Buying shrimps may be a bit confusing for a newbie cook. While it may be tempting to buy a bag of fresh-looking shrimps in the supermarket, I’d still recommend buying frozen shrimps instead.
Ironically, frozen shrimps are often fresher than thawed-out ones because shrimps are usually frozen right after they’re harvested. If you spot thawed-out shrimps in the supermarket, there’s really no way of telling how long they’ve been sitting there or how fresh they really are.
If you’re worried about how to defrost frozen shrimps for your recipe, I’ve got you covered. I will share two easy ways on how to defrost shrimps and keep their flesh firm and their taste delicious.
Option 1: Defrost Using a Bowl of Cold Water
Things You Need
- Large bowl or container
- Cold tap water
- Colander or fine-mesh sieve
- Cutting board or large plate
- Paper towels
1. Fill the bowl with cold tap water.
While using hot water sounds more logical when you want to thaw something, I find that using cold tap water is the best way to defrost shrimps. Cold water keeps the shrimps’ flesh firm and intact. Hot water, on the other hand, tends to make the flesh soggy, which could affect the taste and texture of the shrimps.
I recommend placing your bowl in the sink or near it for two reasons. One, you can easily replace the water with a fresh batch if you need more time to defrost your shrimps. Two, it allows the sink to catch any spillover water from the bowl, which may cut down on your cleanup time later.
2. Stack the colander or sieve in the bowl.
Pick a fine-mesh sieve or colander that will fit snugly in your bowl or container. While a stainless sieve or colander is the more common choice, a plastic or silicon one should work just as fine.

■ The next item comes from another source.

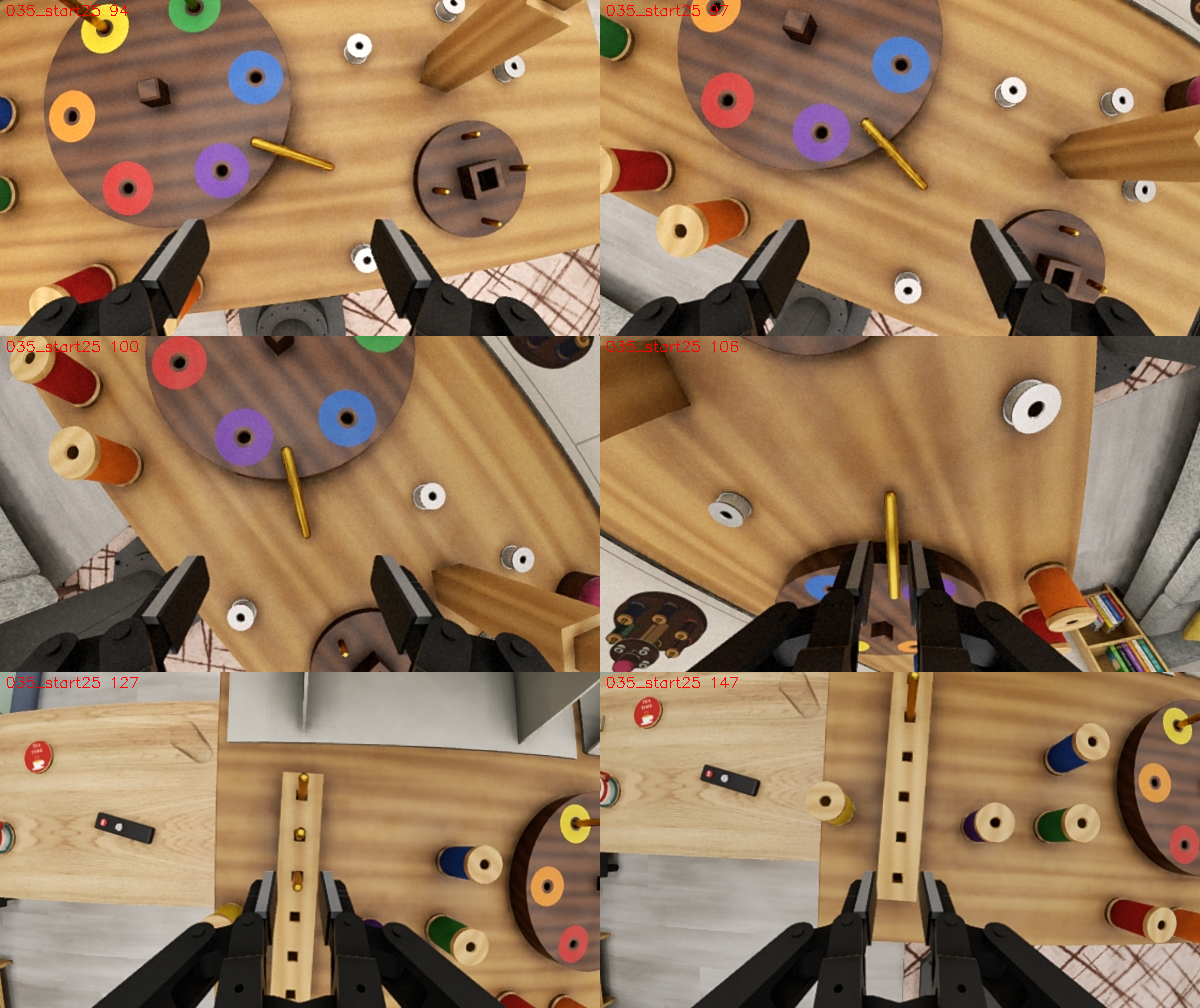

Place your colander or sieve in the bowl and check your water level. Ideally, you should have enough water so that you can completely submerge your shrimps without any excess water spilling out. If water does spill, make sure your bowl is in the sink so that it can immediately catch the excess water.
3.Transfer shrimps into the colander or sieve.
Get only the number of shrimps you need for your recipe and return the rest in the freezer. This will keep them fresh longer. Do not defrost shrimps and then return them into the freezer because you risk spoiling them.
If you’re having a hard time getting the shrimps out of their supermarket package, you can run them under tap water for a few minutes. Gently remove the shrimps you need, drain the excess water out, and quickly return the rest in the freezer.
4.Submerge shrimps in the bowl and defrost.
Make sure all shrimps are submerged in the cold tap water and leave them for a couple of minutes to allow them to defrost.
Small to medium-sized shrimps usually take 10 to 15 minutes to completely thaw out. Prawns and big shrimps, on the other hand, take about 25 to 30 minutes.
5.Check your shrimps.
After 10 minutes, you can start checking if your shrimps are fully defrosted. To do this, simply lift your sieve or colander from the bowl, take one shrimp and gently press it between your thumb and index finger. Don’t squeeze the shrimp as this would bruise it and affect the quality of its meat.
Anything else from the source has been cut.